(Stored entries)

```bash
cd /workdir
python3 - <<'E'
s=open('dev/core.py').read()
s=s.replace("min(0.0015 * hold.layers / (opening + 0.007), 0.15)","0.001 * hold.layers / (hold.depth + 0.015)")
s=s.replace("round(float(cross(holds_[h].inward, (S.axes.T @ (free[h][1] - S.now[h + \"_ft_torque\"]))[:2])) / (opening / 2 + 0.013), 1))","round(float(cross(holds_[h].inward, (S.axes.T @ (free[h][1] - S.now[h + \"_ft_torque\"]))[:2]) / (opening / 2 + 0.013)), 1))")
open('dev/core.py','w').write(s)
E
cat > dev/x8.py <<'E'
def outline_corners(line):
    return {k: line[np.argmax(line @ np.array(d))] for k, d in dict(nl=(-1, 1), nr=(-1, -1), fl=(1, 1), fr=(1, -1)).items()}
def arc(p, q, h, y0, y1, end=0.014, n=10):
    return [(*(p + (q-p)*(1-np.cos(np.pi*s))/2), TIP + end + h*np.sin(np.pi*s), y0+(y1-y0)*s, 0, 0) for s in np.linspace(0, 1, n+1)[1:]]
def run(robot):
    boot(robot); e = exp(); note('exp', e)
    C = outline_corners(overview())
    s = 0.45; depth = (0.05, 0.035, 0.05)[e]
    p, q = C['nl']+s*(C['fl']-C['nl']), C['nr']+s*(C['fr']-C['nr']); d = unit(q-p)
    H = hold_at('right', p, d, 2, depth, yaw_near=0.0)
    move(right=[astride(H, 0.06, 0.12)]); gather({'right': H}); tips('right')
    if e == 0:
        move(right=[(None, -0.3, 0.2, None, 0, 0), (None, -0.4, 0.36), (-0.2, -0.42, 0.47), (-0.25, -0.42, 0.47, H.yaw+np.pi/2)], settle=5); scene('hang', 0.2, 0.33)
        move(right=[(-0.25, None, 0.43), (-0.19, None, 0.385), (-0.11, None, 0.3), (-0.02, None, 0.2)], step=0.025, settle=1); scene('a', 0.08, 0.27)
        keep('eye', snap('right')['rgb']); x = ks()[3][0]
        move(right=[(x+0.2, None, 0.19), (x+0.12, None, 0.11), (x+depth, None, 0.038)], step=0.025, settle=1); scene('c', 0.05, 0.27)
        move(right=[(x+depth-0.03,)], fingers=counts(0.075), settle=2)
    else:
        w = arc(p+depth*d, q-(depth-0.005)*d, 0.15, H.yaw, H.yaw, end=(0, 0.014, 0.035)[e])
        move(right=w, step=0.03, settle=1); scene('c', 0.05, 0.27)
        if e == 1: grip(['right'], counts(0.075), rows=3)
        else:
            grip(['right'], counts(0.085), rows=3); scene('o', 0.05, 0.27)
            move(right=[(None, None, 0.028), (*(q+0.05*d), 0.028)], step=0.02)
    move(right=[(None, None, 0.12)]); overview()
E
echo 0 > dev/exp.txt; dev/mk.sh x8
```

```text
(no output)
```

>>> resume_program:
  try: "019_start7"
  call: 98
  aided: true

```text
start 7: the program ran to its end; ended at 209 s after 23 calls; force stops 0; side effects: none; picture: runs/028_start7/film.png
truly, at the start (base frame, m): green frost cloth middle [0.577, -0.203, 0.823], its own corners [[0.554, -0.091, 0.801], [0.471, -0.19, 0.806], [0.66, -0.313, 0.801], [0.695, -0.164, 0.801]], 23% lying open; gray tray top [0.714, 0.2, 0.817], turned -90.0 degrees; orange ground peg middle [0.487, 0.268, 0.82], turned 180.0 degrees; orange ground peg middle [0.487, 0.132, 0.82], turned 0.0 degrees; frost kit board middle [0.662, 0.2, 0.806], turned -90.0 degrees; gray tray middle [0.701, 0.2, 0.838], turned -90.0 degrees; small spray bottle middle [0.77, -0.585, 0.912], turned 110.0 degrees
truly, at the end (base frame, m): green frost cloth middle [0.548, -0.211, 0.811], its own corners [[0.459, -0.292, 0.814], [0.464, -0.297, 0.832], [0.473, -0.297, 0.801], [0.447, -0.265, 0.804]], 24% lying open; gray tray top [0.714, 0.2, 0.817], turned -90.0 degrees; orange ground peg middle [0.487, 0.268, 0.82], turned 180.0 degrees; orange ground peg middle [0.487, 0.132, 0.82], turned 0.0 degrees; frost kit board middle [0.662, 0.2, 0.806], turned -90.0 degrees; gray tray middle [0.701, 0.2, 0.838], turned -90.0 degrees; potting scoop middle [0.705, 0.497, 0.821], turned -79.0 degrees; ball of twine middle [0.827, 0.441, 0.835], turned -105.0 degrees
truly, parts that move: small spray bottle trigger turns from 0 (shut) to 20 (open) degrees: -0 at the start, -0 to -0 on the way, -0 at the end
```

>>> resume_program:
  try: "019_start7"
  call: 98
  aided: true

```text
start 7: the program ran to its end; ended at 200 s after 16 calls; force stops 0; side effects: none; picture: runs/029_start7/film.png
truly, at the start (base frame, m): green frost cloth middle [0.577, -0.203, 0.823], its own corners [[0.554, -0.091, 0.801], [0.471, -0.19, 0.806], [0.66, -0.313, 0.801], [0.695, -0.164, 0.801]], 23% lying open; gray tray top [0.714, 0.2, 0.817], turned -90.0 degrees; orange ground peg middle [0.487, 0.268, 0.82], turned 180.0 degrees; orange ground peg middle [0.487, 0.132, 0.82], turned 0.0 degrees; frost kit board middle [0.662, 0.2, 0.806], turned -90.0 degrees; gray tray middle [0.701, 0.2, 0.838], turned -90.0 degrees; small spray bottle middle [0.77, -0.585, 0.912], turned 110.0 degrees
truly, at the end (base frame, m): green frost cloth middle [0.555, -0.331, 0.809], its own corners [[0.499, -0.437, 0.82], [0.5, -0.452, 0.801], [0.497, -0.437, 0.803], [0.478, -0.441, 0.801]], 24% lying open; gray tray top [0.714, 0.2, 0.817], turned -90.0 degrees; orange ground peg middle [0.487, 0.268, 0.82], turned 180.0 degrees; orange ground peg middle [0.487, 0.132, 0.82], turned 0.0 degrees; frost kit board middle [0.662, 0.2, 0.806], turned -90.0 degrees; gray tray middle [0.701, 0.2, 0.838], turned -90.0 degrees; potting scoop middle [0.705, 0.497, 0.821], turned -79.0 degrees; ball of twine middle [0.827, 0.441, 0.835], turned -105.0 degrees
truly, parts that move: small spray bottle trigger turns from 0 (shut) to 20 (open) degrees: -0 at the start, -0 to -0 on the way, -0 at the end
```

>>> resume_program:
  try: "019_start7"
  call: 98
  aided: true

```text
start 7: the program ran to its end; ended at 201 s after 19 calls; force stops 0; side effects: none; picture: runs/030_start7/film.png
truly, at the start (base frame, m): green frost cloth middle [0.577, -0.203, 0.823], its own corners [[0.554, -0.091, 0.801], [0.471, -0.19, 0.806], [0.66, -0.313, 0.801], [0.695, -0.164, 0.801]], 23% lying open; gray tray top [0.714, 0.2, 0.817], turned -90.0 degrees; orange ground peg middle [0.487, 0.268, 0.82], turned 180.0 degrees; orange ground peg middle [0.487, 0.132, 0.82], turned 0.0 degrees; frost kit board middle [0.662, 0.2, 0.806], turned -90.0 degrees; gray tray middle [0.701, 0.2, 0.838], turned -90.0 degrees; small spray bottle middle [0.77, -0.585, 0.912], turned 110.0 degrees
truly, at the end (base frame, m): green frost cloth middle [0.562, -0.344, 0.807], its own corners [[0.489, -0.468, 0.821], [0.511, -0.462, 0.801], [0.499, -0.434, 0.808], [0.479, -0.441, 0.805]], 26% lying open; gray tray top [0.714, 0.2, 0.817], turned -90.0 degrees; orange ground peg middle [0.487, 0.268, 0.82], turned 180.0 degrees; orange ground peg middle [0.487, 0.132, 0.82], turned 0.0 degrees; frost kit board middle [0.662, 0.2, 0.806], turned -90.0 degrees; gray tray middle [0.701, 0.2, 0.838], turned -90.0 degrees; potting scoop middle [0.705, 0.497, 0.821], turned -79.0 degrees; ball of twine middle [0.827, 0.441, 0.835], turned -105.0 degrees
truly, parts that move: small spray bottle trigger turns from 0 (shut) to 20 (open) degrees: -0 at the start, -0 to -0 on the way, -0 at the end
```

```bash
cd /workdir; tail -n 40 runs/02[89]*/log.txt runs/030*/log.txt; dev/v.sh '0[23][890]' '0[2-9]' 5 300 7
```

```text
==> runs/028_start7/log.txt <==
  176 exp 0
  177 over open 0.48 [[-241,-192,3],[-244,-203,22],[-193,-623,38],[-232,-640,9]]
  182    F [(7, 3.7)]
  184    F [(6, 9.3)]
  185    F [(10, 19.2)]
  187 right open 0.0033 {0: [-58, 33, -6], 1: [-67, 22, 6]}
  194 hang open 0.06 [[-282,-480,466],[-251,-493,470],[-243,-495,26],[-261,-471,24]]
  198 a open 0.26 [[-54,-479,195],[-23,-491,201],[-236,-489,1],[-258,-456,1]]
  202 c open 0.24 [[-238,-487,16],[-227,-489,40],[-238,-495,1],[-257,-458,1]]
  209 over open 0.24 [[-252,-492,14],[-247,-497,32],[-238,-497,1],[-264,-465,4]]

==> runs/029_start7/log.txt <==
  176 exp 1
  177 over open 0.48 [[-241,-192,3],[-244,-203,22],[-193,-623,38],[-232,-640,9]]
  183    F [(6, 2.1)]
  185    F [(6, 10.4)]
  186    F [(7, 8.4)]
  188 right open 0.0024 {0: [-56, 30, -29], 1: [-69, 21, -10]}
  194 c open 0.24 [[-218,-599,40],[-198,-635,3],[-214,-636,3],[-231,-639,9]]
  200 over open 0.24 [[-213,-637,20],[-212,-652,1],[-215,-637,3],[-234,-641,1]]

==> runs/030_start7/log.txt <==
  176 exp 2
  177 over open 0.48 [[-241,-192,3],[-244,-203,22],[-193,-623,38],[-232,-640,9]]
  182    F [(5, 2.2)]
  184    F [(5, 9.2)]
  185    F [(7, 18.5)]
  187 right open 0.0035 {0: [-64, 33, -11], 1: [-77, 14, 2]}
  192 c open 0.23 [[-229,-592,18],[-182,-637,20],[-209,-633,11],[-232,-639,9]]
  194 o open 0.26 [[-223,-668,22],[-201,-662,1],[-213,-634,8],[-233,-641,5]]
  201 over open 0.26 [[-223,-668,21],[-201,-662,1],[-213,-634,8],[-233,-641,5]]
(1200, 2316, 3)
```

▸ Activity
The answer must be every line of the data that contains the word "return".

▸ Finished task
    return {k: line[np.argmax(line @ np.array(d))] for k, d in dict(nl=(-1, 1), nr=(-1, -1), fl=(1, 1), fr=(1, -1)).items()}
    return [(*(p + (q-p)*(1-np.cos(np.pi*s))/2), TIP + end + h*np.sin(np.pi*s), y0+(y1-y0)*s, 0, 0) for s in np.linspace(0, 1, n+1)[1:]]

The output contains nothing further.